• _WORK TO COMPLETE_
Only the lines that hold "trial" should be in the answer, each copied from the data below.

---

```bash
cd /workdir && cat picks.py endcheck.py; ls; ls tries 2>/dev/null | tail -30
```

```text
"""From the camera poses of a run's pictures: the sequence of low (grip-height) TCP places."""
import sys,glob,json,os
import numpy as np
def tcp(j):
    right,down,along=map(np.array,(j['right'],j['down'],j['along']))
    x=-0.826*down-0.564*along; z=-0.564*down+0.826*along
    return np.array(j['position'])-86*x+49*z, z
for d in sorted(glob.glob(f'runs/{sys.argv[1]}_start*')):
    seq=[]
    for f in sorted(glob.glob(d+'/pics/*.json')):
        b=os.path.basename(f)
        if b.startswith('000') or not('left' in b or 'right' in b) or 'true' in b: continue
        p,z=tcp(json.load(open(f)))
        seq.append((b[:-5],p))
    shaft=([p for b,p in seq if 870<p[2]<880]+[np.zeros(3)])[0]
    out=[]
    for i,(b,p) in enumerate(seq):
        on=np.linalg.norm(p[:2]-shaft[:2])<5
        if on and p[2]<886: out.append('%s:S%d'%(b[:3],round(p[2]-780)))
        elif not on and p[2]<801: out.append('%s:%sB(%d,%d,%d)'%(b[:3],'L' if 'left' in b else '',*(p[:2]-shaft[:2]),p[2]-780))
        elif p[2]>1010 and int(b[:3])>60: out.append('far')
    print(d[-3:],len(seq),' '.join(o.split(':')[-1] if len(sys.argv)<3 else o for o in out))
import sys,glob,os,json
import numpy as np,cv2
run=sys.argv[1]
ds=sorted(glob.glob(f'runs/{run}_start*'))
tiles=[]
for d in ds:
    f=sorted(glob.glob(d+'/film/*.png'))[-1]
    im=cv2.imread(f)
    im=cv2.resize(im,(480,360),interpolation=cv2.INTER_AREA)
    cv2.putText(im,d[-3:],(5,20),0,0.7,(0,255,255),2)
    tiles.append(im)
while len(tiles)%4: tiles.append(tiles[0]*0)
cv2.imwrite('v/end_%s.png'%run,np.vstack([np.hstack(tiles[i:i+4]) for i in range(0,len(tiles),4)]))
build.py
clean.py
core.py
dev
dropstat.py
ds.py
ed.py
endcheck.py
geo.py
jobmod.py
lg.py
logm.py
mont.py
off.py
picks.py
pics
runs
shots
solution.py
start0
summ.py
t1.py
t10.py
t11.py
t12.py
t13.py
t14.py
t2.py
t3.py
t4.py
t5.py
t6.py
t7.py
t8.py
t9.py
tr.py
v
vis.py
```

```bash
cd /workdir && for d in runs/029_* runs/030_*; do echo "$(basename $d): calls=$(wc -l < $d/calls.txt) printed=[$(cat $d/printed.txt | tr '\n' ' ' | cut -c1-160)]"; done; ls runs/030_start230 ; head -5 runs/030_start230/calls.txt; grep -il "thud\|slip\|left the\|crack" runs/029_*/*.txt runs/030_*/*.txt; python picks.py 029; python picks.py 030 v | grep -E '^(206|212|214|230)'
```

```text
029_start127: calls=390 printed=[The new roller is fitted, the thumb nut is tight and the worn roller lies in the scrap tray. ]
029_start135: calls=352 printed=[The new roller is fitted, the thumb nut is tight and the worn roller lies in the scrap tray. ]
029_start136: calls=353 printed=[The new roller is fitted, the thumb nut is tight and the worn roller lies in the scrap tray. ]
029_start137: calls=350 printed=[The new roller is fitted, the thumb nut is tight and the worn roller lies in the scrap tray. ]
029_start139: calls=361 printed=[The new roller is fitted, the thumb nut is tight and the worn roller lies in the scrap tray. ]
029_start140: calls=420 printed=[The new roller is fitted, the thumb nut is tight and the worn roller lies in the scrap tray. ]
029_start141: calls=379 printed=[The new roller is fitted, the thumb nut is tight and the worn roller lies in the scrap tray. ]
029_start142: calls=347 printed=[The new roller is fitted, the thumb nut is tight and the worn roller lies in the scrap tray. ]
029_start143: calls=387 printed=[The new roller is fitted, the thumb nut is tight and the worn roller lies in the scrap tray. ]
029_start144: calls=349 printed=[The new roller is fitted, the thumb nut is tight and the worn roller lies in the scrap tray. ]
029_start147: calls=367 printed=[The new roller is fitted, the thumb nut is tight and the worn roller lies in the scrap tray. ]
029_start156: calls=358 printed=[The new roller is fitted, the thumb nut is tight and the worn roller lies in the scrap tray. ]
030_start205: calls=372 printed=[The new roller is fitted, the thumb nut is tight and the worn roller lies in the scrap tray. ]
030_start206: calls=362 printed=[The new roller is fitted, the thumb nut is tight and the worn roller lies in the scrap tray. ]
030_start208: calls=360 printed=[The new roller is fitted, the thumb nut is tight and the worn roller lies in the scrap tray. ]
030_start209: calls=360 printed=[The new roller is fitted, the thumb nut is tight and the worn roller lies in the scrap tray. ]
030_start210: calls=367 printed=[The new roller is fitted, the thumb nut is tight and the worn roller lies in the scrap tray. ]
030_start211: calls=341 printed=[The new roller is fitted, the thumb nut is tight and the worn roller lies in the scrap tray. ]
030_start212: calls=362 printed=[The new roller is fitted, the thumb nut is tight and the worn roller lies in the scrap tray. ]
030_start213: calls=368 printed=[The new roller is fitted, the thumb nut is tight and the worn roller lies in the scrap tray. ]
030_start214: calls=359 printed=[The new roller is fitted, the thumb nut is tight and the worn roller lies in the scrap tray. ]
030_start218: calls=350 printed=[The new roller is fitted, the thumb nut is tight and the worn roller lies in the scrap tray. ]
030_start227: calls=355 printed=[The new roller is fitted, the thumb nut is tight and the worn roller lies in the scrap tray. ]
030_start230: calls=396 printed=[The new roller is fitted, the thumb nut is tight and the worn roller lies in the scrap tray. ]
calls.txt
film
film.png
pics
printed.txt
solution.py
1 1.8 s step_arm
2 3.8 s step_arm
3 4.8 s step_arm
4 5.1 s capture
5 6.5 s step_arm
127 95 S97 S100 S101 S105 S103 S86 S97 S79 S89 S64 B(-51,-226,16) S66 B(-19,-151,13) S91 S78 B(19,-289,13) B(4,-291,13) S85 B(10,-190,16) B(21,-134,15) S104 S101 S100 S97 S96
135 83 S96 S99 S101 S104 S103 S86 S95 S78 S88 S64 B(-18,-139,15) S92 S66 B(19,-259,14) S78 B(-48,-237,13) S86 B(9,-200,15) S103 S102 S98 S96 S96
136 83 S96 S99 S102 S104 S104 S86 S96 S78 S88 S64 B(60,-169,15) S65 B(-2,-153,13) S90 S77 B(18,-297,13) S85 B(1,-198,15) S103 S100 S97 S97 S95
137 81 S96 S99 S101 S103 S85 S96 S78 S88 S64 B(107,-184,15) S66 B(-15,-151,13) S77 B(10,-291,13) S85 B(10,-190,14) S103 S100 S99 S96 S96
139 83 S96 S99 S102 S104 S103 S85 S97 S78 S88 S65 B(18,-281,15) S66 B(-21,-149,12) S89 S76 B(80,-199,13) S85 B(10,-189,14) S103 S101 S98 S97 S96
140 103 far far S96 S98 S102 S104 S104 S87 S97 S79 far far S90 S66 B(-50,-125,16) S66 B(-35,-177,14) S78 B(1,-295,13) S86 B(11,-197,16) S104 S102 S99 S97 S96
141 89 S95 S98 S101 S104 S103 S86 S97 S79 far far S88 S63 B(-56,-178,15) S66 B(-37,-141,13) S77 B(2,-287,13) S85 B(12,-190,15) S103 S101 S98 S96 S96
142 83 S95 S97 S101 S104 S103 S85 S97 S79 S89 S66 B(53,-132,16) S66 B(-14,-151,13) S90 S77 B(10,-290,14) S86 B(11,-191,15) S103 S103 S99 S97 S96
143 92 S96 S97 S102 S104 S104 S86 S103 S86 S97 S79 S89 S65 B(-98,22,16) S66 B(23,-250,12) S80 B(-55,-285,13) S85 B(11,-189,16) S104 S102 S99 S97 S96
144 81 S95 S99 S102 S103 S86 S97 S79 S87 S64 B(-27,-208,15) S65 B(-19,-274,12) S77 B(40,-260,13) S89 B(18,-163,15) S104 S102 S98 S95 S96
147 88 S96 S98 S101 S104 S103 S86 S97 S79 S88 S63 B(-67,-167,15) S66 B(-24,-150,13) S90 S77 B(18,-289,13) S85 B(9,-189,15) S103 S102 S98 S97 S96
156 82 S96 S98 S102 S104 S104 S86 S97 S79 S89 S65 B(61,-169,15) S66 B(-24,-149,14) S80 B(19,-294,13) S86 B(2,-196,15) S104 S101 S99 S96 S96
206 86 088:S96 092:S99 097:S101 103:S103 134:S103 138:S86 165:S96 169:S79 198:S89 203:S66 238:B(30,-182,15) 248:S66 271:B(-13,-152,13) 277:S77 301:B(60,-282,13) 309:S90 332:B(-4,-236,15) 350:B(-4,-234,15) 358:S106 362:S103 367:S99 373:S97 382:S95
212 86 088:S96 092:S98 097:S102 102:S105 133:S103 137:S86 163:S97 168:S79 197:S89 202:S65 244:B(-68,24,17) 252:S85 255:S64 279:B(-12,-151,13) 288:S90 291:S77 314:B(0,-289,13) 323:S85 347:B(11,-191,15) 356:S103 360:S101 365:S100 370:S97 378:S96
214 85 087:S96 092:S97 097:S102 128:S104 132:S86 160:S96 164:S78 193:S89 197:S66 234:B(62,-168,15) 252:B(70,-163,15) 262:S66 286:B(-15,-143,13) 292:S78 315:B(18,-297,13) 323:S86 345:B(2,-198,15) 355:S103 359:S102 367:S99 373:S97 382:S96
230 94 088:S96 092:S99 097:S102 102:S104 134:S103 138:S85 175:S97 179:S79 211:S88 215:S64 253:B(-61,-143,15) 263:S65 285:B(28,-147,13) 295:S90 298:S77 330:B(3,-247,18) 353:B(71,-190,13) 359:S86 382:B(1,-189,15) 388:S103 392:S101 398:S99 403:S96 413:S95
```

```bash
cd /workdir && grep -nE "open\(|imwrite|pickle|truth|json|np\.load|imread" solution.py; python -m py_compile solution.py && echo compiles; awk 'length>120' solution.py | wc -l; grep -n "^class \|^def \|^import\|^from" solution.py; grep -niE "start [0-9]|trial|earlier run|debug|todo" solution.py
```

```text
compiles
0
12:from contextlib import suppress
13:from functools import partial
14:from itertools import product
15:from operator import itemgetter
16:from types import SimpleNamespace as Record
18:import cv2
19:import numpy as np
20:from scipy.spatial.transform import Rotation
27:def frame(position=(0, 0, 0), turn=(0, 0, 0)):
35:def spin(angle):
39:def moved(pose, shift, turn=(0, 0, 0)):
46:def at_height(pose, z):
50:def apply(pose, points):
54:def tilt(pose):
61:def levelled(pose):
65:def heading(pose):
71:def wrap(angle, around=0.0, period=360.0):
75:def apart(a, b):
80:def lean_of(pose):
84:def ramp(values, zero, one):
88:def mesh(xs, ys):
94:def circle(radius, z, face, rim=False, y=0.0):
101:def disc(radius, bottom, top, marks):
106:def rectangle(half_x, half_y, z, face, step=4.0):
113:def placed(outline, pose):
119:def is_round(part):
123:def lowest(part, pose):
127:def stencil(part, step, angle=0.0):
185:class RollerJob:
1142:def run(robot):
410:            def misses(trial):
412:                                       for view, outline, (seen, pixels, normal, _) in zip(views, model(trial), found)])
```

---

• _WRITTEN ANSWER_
cd /workdir && grep -nE "open\(|imwrite|pickle|truth|json|np\.load|imread" solution.py; python -m py_compile solution.py && echo compiles; awk 'length>120' solution.py | wc -l; grep -n "^class \|^def \|^import\|^from" solution.py; grep -niE "start [0-9]|trial|earlier run|debug|todo" solution.py
410:            def misses(trial):
412:                                       for view, outline, (seen, pixels, normal, _) in zip(views, model(trial), found)])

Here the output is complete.